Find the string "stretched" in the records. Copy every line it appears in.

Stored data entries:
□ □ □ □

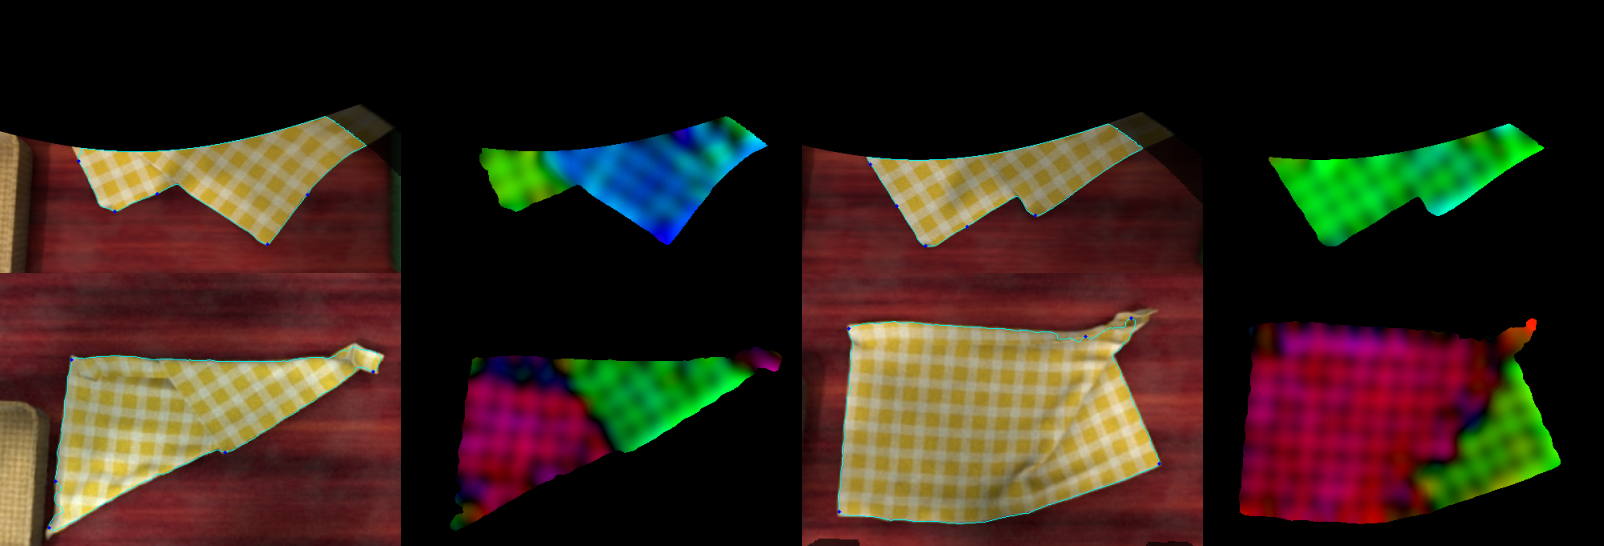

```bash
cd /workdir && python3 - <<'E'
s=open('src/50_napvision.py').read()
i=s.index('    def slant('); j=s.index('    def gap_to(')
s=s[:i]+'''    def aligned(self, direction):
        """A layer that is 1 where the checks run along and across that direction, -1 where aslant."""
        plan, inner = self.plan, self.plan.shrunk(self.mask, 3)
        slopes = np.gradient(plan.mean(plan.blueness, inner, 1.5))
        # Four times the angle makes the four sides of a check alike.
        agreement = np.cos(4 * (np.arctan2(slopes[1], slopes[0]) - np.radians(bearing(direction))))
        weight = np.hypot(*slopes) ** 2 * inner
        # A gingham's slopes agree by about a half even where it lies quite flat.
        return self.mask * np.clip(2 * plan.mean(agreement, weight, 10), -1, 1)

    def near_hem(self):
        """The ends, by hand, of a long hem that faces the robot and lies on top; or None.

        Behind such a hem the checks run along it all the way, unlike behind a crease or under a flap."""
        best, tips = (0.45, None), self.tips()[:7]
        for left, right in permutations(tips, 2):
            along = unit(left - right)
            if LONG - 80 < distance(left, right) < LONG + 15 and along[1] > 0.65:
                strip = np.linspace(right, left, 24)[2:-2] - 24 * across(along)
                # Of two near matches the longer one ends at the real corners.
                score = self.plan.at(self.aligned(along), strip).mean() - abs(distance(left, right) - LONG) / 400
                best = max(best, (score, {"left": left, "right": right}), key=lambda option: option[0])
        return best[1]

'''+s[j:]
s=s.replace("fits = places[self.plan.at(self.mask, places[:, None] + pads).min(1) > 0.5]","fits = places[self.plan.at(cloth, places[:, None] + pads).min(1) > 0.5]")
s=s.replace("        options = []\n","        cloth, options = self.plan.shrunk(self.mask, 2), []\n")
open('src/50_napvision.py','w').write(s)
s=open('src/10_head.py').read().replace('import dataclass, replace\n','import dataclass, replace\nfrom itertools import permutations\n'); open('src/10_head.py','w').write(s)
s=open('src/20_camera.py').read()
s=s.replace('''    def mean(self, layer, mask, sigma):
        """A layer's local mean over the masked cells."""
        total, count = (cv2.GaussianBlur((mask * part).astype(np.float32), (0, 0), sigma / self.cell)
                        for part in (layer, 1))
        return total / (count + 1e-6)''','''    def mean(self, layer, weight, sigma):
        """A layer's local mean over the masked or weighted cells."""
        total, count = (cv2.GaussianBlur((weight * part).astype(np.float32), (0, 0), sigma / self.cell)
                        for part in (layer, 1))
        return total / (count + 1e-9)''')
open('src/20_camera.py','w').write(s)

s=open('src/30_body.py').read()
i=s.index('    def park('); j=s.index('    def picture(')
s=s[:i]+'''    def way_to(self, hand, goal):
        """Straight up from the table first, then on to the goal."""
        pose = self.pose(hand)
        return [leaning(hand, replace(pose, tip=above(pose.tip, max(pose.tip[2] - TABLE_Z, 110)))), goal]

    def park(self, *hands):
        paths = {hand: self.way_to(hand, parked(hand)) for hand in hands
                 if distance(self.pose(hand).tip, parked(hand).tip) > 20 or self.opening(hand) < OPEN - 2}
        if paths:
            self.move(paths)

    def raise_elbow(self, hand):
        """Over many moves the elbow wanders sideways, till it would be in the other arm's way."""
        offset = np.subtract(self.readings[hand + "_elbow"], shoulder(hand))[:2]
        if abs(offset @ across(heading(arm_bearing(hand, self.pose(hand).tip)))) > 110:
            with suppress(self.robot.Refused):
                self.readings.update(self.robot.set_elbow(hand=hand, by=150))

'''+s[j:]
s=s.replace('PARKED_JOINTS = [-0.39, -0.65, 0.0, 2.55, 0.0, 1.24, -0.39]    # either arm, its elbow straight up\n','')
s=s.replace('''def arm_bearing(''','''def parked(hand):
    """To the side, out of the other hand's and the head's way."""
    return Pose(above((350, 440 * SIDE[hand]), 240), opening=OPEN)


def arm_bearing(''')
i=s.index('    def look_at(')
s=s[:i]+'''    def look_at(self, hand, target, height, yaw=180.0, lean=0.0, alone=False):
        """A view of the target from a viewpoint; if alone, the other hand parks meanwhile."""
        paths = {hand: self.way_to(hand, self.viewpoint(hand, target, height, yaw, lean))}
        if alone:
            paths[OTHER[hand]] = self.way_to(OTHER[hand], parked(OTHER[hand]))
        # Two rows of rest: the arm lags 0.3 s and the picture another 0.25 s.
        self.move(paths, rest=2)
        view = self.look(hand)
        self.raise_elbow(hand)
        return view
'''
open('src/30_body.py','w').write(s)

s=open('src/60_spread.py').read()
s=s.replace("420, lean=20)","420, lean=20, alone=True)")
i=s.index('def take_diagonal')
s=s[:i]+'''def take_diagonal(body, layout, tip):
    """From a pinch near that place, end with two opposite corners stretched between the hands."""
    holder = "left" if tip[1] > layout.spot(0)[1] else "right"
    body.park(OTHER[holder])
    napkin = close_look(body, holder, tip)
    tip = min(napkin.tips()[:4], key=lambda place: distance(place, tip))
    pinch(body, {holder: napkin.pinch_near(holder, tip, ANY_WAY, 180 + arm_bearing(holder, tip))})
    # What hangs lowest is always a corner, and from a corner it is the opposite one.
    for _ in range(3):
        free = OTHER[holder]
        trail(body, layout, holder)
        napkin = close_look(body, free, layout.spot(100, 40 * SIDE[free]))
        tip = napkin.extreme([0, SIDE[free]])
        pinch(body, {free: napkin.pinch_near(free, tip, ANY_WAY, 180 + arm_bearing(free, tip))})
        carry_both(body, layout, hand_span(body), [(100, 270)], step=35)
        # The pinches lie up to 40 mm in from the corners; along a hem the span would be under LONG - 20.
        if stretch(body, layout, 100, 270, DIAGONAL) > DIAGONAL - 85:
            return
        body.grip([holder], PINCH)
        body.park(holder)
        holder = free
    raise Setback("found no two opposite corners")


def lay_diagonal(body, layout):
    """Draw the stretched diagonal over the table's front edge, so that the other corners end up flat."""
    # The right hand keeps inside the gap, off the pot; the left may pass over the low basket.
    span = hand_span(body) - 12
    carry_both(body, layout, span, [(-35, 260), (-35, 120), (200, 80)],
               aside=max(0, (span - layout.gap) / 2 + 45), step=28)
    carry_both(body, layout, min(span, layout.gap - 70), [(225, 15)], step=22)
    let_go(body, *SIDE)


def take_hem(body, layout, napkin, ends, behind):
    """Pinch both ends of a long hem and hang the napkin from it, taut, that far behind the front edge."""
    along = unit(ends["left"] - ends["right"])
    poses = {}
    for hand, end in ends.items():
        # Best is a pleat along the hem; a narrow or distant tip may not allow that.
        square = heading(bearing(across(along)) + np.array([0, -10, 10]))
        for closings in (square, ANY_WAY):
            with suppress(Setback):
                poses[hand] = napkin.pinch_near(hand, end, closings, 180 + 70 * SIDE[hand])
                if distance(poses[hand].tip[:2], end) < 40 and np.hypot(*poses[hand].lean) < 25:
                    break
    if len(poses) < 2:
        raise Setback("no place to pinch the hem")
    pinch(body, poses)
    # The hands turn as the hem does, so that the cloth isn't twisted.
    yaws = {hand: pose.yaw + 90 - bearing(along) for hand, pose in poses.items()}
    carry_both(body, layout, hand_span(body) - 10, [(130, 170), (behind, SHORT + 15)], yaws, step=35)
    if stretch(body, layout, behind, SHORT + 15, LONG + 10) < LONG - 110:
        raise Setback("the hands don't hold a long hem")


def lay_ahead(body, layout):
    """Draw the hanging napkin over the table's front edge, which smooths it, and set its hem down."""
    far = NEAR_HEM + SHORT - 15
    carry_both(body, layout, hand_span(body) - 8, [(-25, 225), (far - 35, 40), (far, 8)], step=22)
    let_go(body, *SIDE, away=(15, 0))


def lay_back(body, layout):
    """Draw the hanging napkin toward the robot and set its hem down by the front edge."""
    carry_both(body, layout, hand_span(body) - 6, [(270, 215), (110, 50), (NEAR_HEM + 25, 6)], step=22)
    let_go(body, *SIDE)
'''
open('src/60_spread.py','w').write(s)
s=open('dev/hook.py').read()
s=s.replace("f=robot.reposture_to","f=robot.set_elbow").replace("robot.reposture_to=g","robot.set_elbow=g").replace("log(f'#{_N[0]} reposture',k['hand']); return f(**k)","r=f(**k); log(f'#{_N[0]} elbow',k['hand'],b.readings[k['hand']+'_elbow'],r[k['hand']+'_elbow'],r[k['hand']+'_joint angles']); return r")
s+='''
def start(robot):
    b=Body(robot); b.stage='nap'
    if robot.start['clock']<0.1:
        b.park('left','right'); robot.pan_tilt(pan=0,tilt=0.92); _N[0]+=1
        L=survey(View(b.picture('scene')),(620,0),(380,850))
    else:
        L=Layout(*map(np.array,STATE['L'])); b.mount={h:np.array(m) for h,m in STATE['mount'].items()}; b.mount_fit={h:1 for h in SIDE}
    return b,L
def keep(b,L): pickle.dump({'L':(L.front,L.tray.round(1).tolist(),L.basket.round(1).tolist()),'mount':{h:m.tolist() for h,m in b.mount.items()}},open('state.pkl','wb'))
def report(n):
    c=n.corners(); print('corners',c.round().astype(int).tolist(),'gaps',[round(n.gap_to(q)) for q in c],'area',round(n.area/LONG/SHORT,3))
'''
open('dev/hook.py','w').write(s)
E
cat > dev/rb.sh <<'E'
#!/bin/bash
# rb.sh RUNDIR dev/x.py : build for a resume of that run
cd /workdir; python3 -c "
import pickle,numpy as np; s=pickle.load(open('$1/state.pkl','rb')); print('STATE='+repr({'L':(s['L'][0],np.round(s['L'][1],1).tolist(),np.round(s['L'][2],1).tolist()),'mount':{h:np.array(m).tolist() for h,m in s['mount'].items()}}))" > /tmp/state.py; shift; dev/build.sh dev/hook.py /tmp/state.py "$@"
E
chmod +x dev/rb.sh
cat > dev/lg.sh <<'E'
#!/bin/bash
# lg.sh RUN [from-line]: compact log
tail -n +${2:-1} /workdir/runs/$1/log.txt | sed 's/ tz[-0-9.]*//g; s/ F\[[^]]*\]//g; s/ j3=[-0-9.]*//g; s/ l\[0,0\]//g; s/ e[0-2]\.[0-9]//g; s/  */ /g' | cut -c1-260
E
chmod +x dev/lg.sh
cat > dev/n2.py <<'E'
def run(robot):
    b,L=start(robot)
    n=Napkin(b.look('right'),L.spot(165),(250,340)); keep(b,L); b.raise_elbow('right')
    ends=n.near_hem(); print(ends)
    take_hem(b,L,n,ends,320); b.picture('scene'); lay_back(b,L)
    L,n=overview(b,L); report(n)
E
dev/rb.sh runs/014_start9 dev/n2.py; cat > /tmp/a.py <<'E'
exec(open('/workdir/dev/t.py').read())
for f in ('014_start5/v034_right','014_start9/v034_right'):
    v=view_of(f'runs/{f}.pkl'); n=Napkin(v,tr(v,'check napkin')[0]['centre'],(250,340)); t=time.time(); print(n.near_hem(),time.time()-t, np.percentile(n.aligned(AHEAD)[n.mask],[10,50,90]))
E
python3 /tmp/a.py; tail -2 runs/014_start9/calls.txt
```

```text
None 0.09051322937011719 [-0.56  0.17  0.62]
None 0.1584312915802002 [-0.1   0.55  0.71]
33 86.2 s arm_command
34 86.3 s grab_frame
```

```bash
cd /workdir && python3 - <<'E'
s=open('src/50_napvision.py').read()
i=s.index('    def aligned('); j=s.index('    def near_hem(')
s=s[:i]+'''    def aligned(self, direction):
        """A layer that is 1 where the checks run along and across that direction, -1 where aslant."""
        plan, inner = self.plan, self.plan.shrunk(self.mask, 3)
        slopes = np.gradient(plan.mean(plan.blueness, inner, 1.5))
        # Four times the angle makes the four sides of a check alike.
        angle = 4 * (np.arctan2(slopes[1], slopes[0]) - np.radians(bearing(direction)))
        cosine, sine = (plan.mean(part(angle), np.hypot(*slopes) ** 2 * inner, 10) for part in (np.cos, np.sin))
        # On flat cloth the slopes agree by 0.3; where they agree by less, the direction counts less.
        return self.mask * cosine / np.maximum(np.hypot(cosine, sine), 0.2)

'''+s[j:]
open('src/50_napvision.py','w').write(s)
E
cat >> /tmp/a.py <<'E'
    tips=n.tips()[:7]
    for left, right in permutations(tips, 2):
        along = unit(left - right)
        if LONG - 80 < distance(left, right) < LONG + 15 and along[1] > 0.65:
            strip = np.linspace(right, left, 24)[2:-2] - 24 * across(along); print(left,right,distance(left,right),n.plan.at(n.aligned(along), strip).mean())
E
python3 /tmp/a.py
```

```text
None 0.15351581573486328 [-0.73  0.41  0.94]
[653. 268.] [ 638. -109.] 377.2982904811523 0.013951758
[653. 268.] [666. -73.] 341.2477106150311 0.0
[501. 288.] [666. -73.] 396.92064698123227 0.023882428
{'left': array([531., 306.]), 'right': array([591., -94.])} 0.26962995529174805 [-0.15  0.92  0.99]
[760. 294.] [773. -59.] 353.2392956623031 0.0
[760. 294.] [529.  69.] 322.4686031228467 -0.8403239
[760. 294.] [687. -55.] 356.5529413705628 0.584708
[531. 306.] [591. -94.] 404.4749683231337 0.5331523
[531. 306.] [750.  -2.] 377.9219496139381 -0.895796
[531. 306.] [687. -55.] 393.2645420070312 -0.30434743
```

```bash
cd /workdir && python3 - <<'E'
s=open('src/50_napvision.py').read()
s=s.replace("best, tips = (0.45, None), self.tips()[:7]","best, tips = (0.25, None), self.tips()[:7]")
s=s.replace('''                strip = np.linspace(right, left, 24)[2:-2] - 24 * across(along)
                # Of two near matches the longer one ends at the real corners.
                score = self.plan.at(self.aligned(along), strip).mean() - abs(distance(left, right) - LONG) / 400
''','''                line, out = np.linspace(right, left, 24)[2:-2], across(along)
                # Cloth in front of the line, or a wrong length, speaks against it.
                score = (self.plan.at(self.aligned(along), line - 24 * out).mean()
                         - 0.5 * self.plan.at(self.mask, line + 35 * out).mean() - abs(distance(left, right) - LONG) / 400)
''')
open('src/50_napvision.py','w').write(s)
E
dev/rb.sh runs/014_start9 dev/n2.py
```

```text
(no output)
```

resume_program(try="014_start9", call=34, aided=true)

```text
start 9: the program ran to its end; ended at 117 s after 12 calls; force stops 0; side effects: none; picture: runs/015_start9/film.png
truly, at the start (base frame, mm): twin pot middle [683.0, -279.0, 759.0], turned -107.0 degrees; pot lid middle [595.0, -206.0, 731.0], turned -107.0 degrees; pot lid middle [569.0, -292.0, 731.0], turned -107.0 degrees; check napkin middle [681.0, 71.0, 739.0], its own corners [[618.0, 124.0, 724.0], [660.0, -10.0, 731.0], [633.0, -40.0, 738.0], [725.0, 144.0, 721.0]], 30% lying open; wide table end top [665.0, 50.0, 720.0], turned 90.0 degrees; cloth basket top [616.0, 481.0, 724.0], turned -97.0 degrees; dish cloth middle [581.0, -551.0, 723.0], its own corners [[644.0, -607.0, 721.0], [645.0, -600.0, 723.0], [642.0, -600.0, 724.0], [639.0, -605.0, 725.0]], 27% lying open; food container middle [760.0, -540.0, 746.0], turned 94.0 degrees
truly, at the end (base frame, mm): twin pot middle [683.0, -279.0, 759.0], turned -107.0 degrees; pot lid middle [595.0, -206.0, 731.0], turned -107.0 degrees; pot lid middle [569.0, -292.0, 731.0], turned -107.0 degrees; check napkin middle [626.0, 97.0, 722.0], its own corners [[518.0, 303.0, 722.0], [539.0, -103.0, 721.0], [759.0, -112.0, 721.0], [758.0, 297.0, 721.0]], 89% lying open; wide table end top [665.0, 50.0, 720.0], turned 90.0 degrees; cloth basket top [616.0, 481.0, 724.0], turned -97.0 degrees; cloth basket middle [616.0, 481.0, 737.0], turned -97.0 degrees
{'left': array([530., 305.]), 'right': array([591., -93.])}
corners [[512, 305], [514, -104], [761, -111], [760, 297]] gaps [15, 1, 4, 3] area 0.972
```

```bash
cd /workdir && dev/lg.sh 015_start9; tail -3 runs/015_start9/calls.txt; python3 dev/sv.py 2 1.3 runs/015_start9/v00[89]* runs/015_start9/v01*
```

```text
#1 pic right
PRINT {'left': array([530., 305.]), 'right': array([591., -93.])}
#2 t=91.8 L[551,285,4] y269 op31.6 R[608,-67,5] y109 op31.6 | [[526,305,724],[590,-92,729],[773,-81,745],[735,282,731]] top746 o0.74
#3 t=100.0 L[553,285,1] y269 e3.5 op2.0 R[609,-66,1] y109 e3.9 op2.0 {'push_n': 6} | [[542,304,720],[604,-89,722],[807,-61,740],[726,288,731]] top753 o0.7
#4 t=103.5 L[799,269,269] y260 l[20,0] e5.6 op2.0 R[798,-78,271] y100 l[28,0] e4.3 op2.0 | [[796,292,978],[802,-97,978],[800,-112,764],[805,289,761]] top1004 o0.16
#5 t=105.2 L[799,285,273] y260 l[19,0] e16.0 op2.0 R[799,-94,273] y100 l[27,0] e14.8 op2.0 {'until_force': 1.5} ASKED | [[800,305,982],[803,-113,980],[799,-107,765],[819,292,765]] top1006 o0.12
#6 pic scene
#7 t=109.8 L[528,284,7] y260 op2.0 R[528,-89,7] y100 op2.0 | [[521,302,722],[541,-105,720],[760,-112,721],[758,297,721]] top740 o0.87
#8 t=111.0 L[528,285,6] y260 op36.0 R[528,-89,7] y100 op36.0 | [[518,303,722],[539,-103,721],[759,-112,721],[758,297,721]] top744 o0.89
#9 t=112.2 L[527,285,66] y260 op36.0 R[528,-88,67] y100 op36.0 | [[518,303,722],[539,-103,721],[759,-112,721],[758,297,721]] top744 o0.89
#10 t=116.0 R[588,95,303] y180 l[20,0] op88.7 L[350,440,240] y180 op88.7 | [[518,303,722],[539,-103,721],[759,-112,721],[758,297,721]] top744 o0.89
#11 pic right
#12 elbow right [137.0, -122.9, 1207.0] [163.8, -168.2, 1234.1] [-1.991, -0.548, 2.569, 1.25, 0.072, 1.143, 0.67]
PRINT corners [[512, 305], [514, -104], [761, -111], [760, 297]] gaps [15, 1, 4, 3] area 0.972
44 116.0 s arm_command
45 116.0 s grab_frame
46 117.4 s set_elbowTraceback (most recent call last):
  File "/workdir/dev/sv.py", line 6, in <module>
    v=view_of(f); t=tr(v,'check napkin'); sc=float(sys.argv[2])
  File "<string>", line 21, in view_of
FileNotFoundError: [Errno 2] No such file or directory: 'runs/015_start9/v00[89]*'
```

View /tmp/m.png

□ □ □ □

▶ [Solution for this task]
    """From a pinch near that place, end with two opposite corners stretched between the hands."""
    """Draw the stretched diagonal over the table's front edge, so that the other corners end up flat."""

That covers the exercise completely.